THE MAKING OF AN EXTRAORDINARY PARTNERSHIP

A nostalgic portrait of the last presidency.

The chronicle of a political “bromance.”

Journalist Levingston (Kennedy and King: The President, the Pastor, and the Battle Over Civil Rights, 2017, etc.), nonfiction book editor of the Washington Post, examines the partnership between Barack Obama and Joe Biden, which, the author gushes, “evolved into a friendship of profound depth, one never before witnessed in the history of the American presidency.” His admiration for this relationship serves to justify this book. Unfortunately for Levingston, neither Obama nor Biden consented to interviews or replied to emails, although he did manage to interview sources such as Obama’s senior adviser David Axelrod, Secretary of Education Arne Duncan, and Deputy Secretary of State Antony Blinken. From those responses, along with videos, blogs, twitter posts, various media reports, speeches, and the protagonists’ memoirs—all public documents—Levingston weaves a lively narrative about an unlikely alliance between the taciturn Obama and gregarious, voluble Biden.
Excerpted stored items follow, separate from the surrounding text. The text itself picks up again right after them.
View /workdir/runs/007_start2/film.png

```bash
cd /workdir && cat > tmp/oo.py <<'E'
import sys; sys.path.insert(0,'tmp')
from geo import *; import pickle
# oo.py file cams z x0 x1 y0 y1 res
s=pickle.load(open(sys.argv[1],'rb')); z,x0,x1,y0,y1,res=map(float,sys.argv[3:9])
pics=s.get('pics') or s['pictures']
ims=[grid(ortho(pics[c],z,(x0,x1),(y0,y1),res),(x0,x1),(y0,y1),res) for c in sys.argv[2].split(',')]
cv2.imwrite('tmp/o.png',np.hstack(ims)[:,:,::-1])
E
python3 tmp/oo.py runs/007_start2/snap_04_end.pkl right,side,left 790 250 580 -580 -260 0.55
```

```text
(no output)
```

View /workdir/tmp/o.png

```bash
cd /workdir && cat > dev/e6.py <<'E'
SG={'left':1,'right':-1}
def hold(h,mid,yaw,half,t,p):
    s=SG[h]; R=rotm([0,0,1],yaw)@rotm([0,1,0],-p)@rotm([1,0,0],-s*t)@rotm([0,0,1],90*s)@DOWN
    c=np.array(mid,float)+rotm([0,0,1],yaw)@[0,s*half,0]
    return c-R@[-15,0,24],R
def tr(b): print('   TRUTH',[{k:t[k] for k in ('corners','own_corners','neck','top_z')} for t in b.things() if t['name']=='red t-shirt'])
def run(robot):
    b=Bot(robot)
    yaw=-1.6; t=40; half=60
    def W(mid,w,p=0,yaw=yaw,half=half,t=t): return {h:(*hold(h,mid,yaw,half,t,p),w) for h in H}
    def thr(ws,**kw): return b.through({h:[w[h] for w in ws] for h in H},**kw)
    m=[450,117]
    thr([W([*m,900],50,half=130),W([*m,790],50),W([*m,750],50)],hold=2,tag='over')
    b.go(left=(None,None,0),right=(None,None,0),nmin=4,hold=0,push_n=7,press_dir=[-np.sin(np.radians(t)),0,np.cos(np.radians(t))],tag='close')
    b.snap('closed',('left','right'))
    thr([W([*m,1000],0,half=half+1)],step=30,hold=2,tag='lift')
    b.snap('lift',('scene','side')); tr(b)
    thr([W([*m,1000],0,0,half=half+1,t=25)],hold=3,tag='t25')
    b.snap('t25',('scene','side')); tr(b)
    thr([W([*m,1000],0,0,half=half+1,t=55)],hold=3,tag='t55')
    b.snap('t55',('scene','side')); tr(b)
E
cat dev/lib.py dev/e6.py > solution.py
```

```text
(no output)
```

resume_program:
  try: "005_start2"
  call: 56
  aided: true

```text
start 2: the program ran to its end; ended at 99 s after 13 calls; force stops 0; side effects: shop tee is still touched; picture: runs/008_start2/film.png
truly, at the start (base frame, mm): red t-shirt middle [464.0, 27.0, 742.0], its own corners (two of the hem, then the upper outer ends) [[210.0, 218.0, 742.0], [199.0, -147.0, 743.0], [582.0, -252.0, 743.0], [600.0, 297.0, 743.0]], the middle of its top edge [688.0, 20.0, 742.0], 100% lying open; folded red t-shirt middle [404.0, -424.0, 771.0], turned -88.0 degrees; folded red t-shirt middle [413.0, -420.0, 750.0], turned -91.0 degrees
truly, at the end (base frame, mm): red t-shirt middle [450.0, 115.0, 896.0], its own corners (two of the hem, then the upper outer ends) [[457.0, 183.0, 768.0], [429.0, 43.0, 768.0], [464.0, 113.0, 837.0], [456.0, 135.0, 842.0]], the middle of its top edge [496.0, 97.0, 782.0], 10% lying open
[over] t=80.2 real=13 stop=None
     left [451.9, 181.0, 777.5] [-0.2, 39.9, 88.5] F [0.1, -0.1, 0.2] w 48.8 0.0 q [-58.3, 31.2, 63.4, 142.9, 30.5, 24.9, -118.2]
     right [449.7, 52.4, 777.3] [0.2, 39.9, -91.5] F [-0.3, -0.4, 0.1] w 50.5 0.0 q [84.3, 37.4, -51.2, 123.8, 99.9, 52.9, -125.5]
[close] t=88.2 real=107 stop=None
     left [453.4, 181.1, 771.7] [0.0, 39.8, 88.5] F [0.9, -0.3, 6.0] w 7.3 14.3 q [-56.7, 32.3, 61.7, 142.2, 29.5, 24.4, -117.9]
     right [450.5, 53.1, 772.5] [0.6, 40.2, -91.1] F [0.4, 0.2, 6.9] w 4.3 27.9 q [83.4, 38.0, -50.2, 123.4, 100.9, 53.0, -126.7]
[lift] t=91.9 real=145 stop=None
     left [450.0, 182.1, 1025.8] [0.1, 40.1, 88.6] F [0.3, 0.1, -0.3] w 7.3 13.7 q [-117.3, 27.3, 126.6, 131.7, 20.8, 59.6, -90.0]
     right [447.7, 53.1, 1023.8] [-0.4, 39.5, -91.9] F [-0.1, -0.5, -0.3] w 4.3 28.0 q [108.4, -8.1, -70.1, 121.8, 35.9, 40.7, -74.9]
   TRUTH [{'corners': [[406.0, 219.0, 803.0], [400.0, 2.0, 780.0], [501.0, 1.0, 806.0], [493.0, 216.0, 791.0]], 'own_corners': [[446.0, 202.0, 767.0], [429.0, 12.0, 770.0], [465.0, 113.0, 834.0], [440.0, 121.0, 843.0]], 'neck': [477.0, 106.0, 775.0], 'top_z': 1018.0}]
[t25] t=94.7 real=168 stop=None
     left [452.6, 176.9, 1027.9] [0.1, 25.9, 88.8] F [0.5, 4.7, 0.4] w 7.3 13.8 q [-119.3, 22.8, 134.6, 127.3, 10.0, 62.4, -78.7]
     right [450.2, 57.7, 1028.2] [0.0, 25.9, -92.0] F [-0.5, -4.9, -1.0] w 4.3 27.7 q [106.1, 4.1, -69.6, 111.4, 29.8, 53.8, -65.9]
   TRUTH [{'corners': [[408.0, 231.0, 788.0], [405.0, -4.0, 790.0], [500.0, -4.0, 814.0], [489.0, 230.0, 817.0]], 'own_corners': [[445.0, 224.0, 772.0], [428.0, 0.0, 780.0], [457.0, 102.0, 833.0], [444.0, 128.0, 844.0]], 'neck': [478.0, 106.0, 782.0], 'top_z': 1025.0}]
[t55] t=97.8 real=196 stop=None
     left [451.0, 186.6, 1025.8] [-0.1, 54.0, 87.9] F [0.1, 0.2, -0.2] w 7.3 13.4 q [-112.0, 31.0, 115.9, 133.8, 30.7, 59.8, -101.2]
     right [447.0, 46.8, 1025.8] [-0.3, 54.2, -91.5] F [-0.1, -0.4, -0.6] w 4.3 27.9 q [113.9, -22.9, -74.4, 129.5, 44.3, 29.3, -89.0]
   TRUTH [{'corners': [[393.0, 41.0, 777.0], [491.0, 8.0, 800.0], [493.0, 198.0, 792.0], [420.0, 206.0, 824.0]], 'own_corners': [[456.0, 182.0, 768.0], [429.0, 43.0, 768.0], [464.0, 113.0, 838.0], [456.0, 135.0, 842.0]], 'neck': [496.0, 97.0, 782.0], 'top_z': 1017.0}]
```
After an initially cool assessment of one another, growing mutual respect led Obama to choose Biden for vice president due to his experience and skill working with Congress, his popularity among working-class voters, and their agreement “on matters of international import.” Obama, Levingston maintains, admired Biden’s personal story: “his character in the face of profound setbacks,” his willingness to question “the meaning of life and his place in it,” and his “devotion to his family,” traits that Obama felt he shared. The author stretches to include any commonalities he can identify—for example, that both men used sports metaphors. Nevertheless, as Levingston recounts their relationship during the campaign’s high and low points and throughout eight years of facing economic, social, and military crises, he points out many occasions when the two men seemed close. In particular, Obama’s demonstrative sympathy for Biden when his son Beau died of brain cancer is compelling evidence of the sincerity of his friendship and love. But the author is at a loss to explain Obama’s reticence in supporting Biden’s current campaign for the presidency, and he ends simply by proclaiming the bromance mesmerizing and inspiring.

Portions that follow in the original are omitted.